Ouso compará-lo com o microcosmo de Kazantzakis, em seu “Cristo
Recrucificado”. Ao descrever a vida de uma aldeia grega sob domínio
turco (seguindo a receita de Tolstói), ele trata de todos os dramas e
problemas da humanidade: ambição, desprendimento, misticismo,
idealismo, crueldade, covardia, bravura, amor e ódio. Foi o que não
encontrei em Proust, com todo o respeito pelas suas opções.

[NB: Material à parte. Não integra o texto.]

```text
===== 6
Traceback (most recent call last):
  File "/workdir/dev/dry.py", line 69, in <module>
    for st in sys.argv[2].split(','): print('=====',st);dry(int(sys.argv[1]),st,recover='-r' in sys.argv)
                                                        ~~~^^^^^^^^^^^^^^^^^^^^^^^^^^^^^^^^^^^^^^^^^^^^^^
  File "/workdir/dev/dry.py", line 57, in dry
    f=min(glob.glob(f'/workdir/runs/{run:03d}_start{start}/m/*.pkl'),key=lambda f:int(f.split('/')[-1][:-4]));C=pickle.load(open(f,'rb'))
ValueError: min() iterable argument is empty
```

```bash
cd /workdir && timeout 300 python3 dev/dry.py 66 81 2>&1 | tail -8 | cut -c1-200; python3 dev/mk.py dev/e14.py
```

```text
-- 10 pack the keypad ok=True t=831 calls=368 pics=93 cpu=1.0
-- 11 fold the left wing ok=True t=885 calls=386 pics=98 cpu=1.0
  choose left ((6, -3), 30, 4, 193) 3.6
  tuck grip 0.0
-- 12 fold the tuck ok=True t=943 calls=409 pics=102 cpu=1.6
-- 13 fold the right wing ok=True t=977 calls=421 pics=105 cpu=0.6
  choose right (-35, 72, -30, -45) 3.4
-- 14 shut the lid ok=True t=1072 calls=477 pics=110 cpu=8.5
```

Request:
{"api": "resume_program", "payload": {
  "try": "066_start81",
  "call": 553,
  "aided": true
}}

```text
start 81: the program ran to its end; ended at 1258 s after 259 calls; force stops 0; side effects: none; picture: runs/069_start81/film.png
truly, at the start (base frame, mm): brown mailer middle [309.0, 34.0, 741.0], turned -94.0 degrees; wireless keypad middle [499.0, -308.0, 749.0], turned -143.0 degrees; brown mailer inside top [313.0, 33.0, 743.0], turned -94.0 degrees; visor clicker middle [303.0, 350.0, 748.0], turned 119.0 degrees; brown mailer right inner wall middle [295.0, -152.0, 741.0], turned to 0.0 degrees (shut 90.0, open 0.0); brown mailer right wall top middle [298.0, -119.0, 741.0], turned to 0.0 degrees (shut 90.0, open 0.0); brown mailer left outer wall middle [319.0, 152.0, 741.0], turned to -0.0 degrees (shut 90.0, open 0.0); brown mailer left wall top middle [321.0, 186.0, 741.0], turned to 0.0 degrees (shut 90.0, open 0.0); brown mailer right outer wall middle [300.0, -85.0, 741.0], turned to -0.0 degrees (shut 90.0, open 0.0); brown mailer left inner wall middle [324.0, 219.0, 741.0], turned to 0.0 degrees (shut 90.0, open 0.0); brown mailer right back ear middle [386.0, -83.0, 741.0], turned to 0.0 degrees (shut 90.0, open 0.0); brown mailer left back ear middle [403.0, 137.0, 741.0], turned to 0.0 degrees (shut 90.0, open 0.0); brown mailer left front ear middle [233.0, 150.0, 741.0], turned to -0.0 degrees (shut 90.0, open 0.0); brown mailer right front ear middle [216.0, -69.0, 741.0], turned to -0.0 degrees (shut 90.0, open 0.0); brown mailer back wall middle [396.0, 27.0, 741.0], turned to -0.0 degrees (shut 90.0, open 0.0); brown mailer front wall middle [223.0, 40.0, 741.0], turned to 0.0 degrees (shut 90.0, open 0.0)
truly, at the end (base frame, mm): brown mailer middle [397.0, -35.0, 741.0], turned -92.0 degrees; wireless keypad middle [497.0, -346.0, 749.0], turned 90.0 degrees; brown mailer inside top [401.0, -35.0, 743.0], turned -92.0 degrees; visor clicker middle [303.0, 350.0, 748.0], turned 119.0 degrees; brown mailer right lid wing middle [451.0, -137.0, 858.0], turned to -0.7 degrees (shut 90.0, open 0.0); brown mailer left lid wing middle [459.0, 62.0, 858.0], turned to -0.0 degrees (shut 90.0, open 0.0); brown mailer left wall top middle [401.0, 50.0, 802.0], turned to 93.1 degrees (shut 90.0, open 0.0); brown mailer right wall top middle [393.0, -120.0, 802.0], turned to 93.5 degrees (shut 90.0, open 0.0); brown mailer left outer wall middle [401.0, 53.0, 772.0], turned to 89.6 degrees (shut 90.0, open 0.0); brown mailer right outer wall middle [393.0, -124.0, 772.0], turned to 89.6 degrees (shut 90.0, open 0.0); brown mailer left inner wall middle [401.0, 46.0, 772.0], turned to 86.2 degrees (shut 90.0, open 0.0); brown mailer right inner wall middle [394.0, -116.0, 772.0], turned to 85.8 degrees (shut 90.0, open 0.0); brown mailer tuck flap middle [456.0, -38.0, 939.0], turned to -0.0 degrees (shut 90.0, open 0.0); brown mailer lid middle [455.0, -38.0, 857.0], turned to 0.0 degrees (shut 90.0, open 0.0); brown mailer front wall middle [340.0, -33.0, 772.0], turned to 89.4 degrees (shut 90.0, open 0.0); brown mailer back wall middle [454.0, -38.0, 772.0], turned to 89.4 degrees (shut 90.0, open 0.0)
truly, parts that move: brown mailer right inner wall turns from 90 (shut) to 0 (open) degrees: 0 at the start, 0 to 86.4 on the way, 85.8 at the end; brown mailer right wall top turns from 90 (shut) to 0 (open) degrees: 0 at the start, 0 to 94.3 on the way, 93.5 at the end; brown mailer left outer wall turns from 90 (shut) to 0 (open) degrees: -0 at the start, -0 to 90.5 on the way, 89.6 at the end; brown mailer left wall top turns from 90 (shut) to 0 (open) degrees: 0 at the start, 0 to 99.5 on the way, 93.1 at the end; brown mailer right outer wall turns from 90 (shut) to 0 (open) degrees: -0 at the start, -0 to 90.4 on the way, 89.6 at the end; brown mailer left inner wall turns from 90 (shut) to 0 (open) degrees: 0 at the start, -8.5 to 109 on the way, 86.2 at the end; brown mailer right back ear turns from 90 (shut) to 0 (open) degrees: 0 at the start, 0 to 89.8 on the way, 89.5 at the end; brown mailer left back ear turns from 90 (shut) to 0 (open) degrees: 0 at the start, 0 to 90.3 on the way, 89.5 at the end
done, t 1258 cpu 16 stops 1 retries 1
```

Interessante é observar que, tendo vivido no período da Terceira
República francesa, convivesse o autor quase exclusivamente com nobres:
barões, viscondes, condes, marquesas, duquesas, princesas. (Não
imaginava que tivessem sobrevivido a tantas convulsões políticas, entre
elas o doloroso trauma da Emigração). Mesmo sendo ele de origem
judaica, e sem título nobiliárquico. Os salões frequentados, tanto do
segmento social dos burgueses (Mme. Verdurin) quanto da nobreza
(Duquesa de Guermantes), eram seletivos, abrindo espaço apenas para
alguns artistas, em busca de prestígio.
Tomo, como exemplo do que ousaria chamar de “alienação” desse
pequeno núcleo de grã-finos que compõem o universo proustiano, o
famoso caso Dreyfus. É o único que tangencia o dito universo, expondo
uma divisão entre “dreyfusards”, aquelas pessoas de origem judaica
(acusadas preconceituosamente de estarem ao lado de Dreyfus apenas
por esta condição), e as demais “socialites”, cegas à absurda injustiça
cometida contra o bravo oficial, desonrado e só reabilitado vários anos
depois, pela vitoriosa campanha de Émile Zola, com o seu “J´accuse”). E
com isto, ao menos na amostra que escolhi, extingue-se a tênue inserção
do pequeno mundo proustiano no vasto mundo da sociedade europeia.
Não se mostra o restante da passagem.